3. D'une part, l'infraction aux dispositions précitées de l'article L. 8251-1 du code du travail est constituée du seul fait de l'emploi de travailleurs étrangers démunis de titre les autorisant à exercer une activité salariée sur le territoire français. Il appartient au juge administratif, lorsqu'il est saisi comme juge de plein contentieux d'une contestation portant sur une sanction prononcée sur le fondement de l'article L. 8253-1 du code du travail, d'examiner tant les moyens tirés des vices propres de la décision de sanction que ceux mettant en cause le bien-fondé de cette décision et de prendre, le cas échéant, une décision qui se substitue à celle de l'administration. Celle-ci devant apprécier, au vu notamment des observations éventuelles de l'employeur, si les faits sont suffisamment établis et, dans l'affirmative, s'ils justifient l'application de cette sanction administrative, au regard de la nature et de la gravité des agissements et des circonstances particulières à la situation de l'intéressé. Le juge peut, de la même façon, après avoir exercé son plein contrôle sur les faits invoqués et la qualification retenue par l'administration, tant s'agissant du manquement que de la proportionnalité de la sanction, maintenir la contribution, au montant fixé de manière forfaitaire par l'article L. 8251-1, le premier alinéa de l'article L. 8253-1 et l'article R. 8253-2 du code du travail, ou en décharger l'employeur.

4. D'autre part, la qualification de contrat de travail ne dépend ni de la volonté exprimée par les parties, ni de la dénomination qu'elles ont entendu donner à la convention qui les lie mais des seules conditions de fait dans lesquelles le travailleur exerce son activité. A cet égard, la qualité de salarié suppose nécessairement l'existence d'un lien juridique de subordination du travailleur à la personne qui l'emploie, le contrat de travail ayant pour objet et pour effet de placer le travailleur sous la direction, la surveillance et l'autorité de son cocontractant, lequel dispose de la faculté de donner des ordres et des directives, de contrôler l'exécution dudit contrat et de sanctionner les manquements de son subordonné. Dès lors, pour l'application des dispositions précitées de l'article L. 8251-1 du code du travail, il appartient à l'autorité administrative de relever, sous le contrôle du juge, les indices objectifs de subordination permettant d'établir la nature salariale des liens contractuels existant entre un employeur et le travailleur qu'il emploie.

5. M. B soutient que la décision est entachée d'une erreur manifeste d'appréciation dès lors qu'il ne connait pas M. A, qui n'a jamais travaillé pour lui et contre qui il a porté plainte. Il résulte toutefois de l'instruction, et notamment des procès-verbaux établis par les services de police, qui font foi jusqu'à preuve du contraire, que M. A, ressortissant algérien dépourvu d'autorisation de travail, a été contrôlé alors qu'il effectuait une livraison pour le compte de Uber Eats en utilisant le profil de M. B. M. A a déclaré, lors de son audition par les services de police, qu'il travaillait depuis deux jours en utilisant le compte de M. B et que ce dernier devait le payer. Dans ces conditions, le lien juridique de subordination du travailleur étranger au requérant est bien établi.

6. Il résulte de ce qui précède que M. B n'est pas fondé à demander l'annulation de la décision du 13 octobre 2021. Sa requête doit par suite être rejetée, y compris ses conclusions présentées au titre des dispositions de l'article L. 761-1 du code de justice administrative.

D E C I D E :

Article 1er : La requête de M. B est rejetée.

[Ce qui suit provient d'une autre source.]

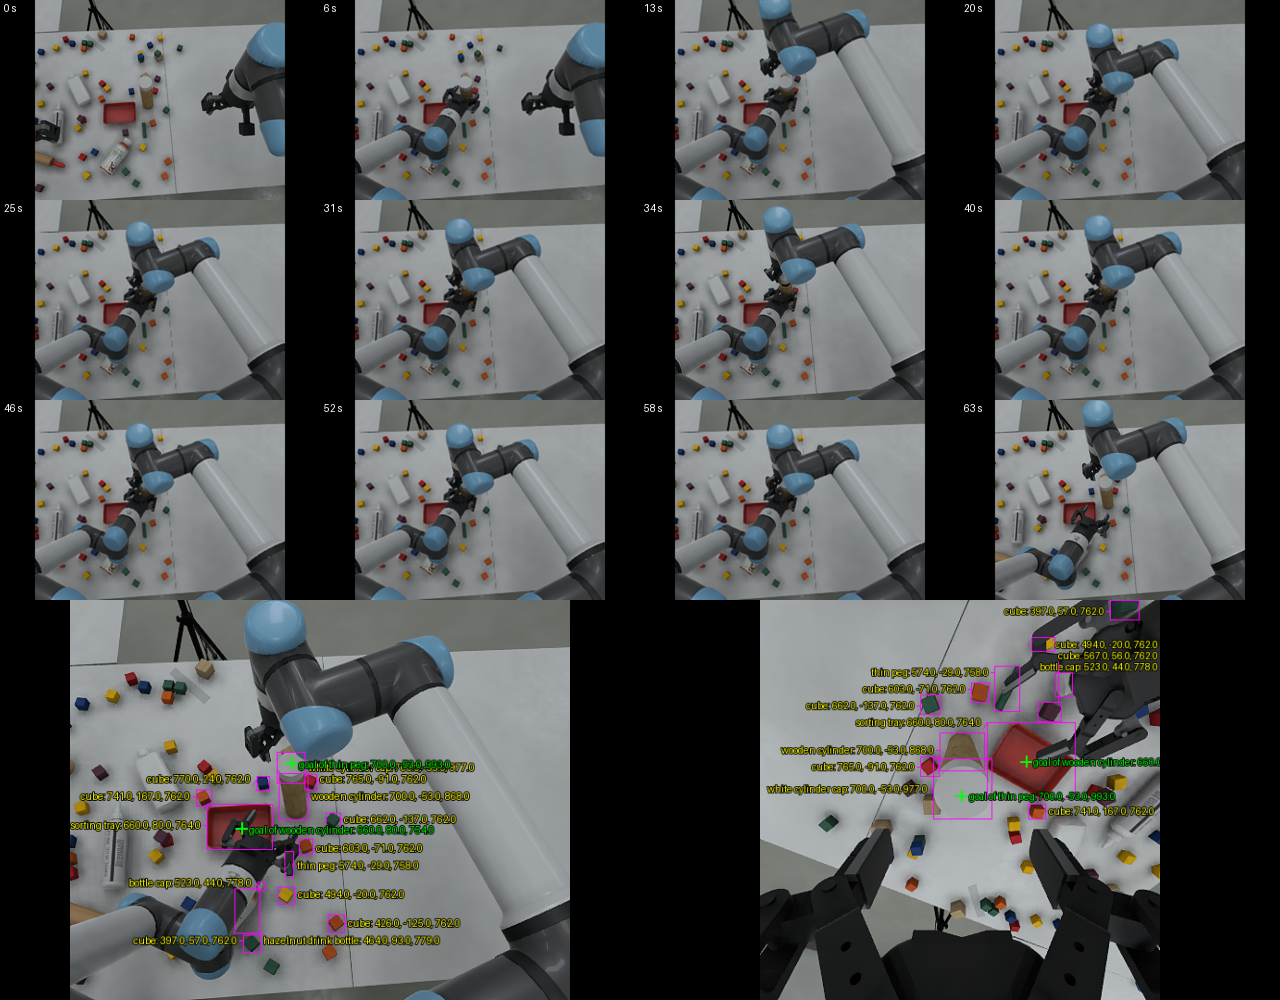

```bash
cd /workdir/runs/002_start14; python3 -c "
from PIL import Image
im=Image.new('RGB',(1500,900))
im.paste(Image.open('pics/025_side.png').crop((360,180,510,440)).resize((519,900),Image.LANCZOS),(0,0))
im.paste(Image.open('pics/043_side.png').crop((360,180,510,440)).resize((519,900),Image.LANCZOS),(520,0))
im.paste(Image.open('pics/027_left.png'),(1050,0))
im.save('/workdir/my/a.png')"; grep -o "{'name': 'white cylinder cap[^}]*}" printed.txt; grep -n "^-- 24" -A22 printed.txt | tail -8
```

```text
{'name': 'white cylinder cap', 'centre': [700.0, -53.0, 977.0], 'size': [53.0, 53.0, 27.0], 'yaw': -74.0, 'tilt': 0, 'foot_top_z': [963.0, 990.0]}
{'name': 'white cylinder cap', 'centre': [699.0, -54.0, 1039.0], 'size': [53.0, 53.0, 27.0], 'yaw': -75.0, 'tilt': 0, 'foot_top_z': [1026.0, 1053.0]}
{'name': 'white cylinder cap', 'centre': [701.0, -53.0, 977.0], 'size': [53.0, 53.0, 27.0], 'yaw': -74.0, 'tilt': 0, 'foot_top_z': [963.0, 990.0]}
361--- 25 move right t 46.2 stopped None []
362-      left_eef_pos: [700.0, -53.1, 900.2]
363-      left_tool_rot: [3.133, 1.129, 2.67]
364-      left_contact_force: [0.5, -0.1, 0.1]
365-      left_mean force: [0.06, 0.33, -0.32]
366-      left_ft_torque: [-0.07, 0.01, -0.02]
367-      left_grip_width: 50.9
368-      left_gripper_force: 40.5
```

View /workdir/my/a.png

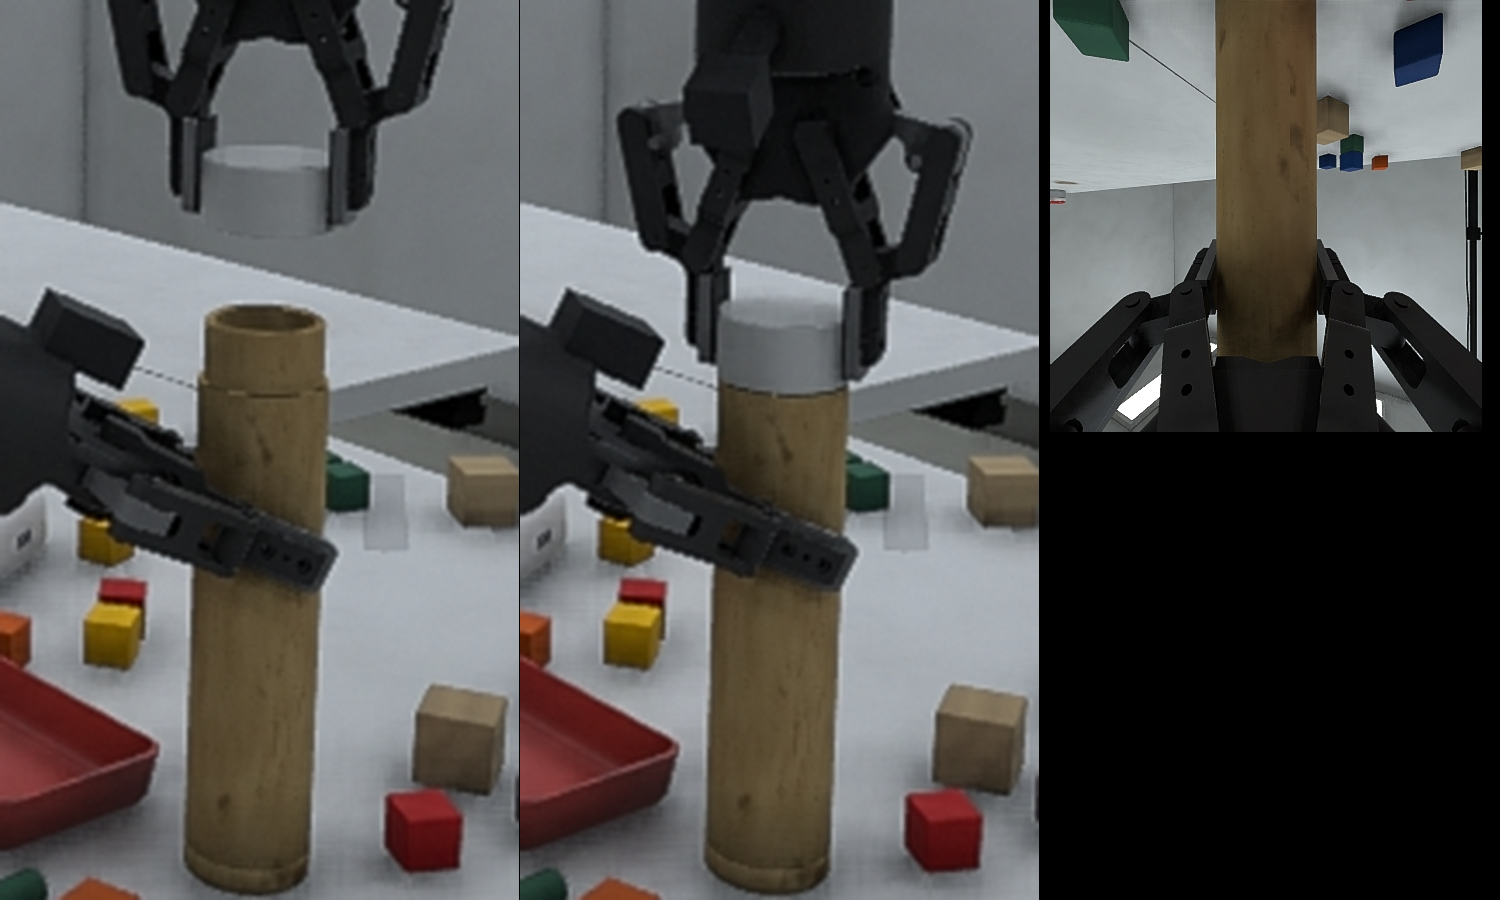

Article 2 : Le présent jugement sera notifié à M. C B et à l'Office français de l'immigration et de l'intégration.

Délibéré après l'audience du 4 avril 2023, à laquelle siégeaient :

M. Dhers, président,

Mme Devys, première conseillère

M. Cormier, conseiller.

Rendu public par mise à disposition au greffe le 18 avril 2023.

La rapporteure,

J. Devys

Le président,

S. DhersLe greffier,

P. Souhait

La République mande et ordonne au ministre de l'intérieur et des outre-mer en ce qui le concerne ou à tous commissaires de justice à ce requis en ce qui concerne les voies de droit commun contre les parties privées, de pourvoir à l'exécution de la présente décision.